"É preciso ir mais longe que descriminalização do consumo", diz ex ministro da Saúde Paulo Macedo
Reconhecendo que se têm registado avanços significativos nas políticas de combate ao uso ilícito de drogas "designadamente em Portugal em 2001" -- referindo assim a descriminalização do consumo das ditas substâncias, levada a cabo pelo executivo de António Guterres naquela data --, o ministro da Saúde do governo Passos afirma que "a evidência demonstra que as políticas públicas precisam de ir mais longe".
E prossegue: "Para além da doença associada às drogas ilegais - hepatite C e Sida, e ao número de anos de vida perdidos, temos também a doença que este fenómeno traz para a sociedade (crime, violência, corrupção, financiamento de atividades terroristas...). Não há contradição entre ser anti "drogas" e pró-reforma das políticas públicas relativas à droga."
Em defesa dessa reforma, Paulo Macedo aponta "os ganhos em saúde" e "o crescimento da economia" mas frisa que "desiderato último" é "proporcionar uma melhor qualidade de vida global aos cidadãos seja ou não através dos índices de felicidade".
Este contributo do gestor, ex diretor-geral dos Impostos e atual presidente da Caixa Geral de Depósitos, que se define politicamente como "independente" mas é conotado com o centro direita cristão, foi apresentado num encontro privado ocorrido em Lisboa esta segunda-feira, presidido pelo ex presidente da República Jorge Sampaio e sob a égide da Global Commission on Drug Policy (GCDP), organização internacional independente que defende o fim do proibicionismo e a legalização e regulação do acesso às substâncias denominadas como "drogas" e da qual fazem parte 14 ex chefes de Estado (incluindo o brasileiro Fernando Henriques Cardoso e o timorense Ramos-Horta) e quatro prémios Nobel.

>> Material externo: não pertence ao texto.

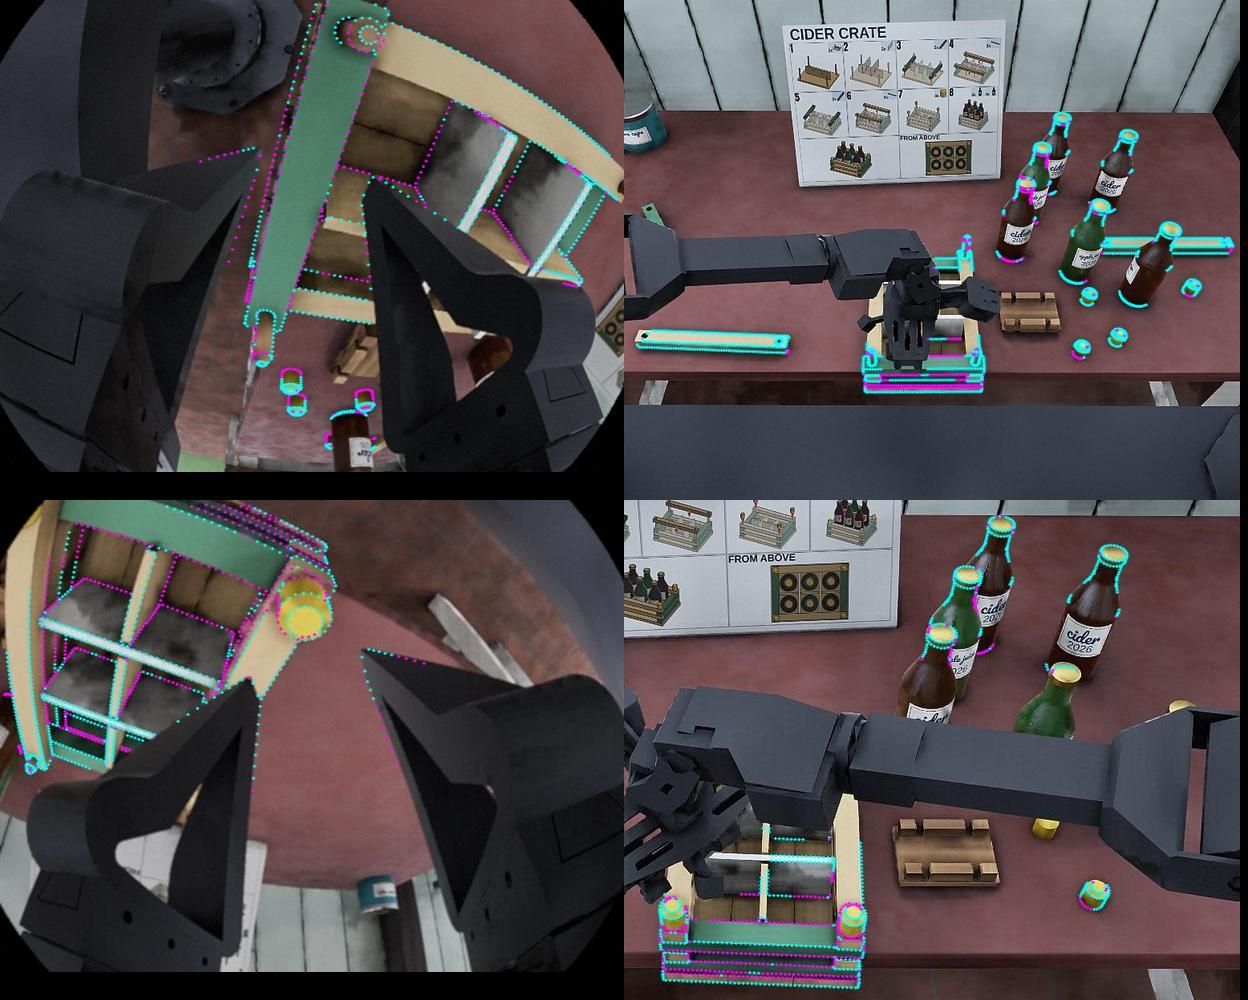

O encontro, uma iniciativa de Jorge Sampaio e sob o título "Política de drogas - o futuro", no qual, além do ex presidente português, estiveram presentes outros dois membros da GCDP -- a respetiva presidente, Ruth Dreifuss, política social democrata suíça que dirigiu o país em 1999, e o médico e cientista francês Michel Kazatchkine, ex diretor do Fundo Global de Luta contra a sida, tuberculose e malária, e em 2012 nomeado Enviado Especial da ONU para o combate ao HIV/Sida na Europa de Leste e Ásia Central - teve lugar no âmbito da reunião anual da comissão, que ocorreu em Lisboa no mesmo dia, estando agendada para esta tarde a apresentação mundial do seu relatório Classificação das Substâncias Psicoativas (no qual se propõe que a política de drogas se afaste da criminalização e da penalização e aposte na regulação e informação).
O intuito de Jorge Sampaio foi proporcionar um encontro "com a sociedade civil portuguesa", congregando, de acordo com o convite enviado aos participantes, "especialistas, personalidades de diferentes setores e opinion makers que trabalhem ou tenham tido intervenção nas discussões sobre a necessidade de reformas nas políticas de drogas e mesmo a favor de políticas de regulação legal", para "recolher opiniões, ideias e recomendações sobre os desafios atuais e futuros das políticas em matéria de drogas que permitam alimentar a reflexão por forma a manter Portugal na linha da frente."
Entre os convidados, além de Paulo Macedo, que não pôde estar presente, estavam o ex presidente da Assembleia da República Jaime Gama, a procuradora-geral adjunta Maria José Morgado, o penalista e ex provedor de Justiça (2013/2017) Faria Costa, o presidente do SICAD, João Goulão, o advogado e comentador do DN e RTP João Taborda da Gama, assim como médicos e ativistas de várias organizações. A sessão teve lugar na Casa dos Bicos e foi organizada pelo Grupo de Ativistas em Tratamentos (GAT) e pelo seu presidente, Luís Mendão.